Germany Industrial Production and Trade Balance data having little to no effect on the Euro.  Industrial production printed a 0.3% and the trade balance data for Germany was 19.7 billion about 400 million below the expectations.  The Greek finance minister Varoufakes is in the headlines saying he does not favour a Greece exit from the eurozone.  Euro/dollar is trading at 1.0766 as we write.  
 
The Bank of England kept interest rates at their record lows on Thursday as policy makers wait to see whether the fall in inflation is short-lived or turns into a bigger threat for the British economy.

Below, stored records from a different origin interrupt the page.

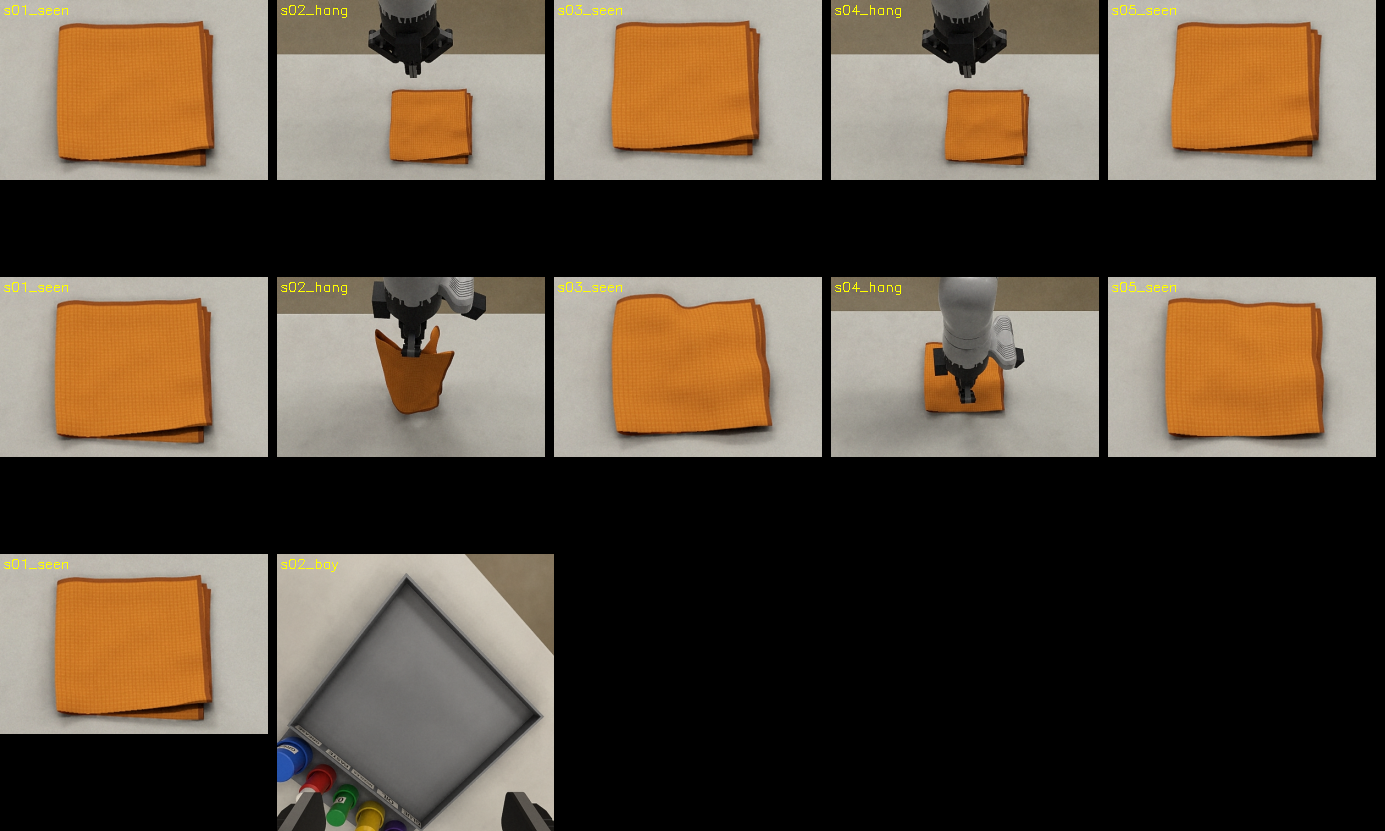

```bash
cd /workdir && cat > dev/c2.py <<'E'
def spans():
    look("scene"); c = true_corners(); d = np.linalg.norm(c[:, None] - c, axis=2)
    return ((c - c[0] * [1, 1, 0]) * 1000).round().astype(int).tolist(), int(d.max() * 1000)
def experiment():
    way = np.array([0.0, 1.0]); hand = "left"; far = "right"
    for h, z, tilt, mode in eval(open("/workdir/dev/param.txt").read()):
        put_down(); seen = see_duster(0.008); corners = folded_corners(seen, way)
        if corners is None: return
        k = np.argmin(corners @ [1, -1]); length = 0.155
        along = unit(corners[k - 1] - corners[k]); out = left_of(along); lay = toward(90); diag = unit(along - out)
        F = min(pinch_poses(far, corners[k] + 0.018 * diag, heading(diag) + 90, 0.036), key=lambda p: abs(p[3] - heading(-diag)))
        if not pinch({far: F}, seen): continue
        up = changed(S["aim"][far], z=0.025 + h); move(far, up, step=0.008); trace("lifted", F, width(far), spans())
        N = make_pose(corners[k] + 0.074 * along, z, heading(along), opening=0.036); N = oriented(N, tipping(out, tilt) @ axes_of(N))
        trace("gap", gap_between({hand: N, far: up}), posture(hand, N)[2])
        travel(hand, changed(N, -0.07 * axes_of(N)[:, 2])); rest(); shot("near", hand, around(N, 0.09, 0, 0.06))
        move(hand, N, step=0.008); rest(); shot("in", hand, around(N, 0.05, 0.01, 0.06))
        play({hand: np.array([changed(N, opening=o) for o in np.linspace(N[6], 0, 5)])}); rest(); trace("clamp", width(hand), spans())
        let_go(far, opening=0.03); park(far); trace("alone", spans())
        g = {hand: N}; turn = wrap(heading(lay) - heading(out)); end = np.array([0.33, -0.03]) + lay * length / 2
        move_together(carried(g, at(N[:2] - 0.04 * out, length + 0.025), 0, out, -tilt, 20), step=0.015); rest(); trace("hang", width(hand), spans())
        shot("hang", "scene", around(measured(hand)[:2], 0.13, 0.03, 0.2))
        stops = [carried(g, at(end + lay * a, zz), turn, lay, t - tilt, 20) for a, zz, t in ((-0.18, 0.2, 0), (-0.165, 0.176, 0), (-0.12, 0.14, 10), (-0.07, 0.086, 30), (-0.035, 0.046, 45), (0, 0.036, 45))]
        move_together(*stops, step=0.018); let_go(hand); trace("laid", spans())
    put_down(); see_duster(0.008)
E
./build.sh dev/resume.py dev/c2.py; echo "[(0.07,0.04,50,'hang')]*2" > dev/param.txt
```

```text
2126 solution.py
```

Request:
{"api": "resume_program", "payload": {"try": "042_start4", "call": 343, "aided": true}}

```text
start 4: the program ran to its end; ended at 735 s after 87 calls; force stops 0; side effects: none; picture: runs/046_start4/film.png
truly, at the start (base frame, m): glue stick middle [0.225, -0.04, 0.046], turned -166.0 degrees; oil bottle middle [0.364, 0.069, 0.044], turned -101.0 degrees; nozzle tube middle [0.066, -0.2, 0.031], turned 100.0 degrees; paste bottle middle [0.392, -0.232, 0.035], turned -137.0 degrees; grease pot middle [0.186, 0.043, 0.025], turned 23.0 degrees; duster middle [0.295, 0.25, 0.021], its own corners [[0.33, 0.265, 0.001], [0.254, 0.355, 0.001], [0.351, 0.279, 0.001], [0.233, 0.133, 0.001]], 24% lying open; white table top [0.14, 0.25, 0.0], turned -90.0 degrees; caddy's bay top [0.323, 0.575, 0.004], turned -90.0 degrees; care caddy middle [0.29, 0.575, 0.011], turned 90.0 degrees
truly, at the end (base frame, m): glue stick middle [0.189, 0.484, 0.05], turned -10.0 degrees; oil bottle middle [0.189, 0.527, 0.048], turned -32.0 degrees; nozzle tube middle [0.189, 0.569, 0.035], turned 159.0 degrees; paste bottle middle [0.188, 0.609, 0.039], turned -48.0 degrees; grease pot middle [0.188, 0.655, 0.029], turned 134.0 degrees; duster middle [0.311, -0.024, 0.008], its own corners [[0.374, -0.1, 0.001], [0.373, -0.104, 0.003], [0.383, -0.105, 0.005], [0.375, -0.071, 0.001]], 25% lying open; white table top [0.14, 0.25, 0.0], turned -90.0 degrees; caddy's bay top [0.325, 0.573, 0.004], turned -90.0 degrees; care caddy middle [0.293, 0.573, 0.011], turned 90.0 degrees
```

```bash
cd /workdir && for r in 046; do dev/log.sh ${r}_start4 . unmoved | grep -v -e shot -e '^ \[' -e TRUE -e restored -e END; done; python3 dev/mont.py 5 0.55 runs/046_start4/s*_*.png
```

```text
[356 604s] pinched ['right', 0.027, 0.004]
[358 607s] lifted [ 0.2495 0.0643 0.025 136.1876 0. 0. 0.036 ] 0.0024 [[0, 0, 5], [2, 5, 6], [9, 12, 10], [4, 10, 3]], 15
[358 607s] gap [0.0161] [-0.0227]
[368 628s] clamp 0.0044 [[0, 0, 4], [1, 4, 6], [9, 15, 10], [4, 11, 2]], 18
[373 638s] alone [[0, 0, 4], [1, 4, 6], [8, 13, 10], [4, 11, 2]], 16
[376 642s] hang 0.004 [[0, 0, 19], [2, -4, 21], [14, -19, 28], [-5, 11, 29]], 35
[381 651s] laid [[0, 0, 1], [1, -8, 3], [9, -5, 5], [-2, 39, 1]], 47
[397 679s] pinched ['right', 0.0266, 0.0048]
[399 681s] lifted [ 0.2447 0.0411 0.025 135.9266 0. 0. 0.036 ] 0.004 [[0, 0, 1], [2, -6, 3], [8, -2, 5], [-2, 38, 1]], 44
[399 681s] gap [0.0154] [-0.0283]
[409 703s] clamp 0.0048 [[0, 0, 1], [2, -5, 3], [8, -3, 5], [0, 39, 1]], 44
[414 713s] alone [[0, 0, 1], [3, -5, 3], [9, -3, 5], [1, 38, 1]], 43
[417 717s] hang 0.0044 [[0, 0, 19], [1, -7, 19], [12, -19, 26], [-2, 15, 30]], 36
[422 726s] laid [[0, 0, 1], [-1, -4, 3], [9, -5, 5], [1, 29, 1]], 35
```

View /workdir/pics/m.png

BoE’s quantitative easing remains flat at 375 bln GBP in line with previous months.
 
Today in Canada we had building permits m/m expectations were for 3.4% and actual was -0.9% weak number to say the least, but noted is the fact that these numbers are for the reference period of February 2015( we were in a deep freeze in Ontario so no surprise here).  For the U.S. we have weekly Unemployment claims which came in close to expectations at 281 on individuals who filed for unemployment insurance for the first time during the past week.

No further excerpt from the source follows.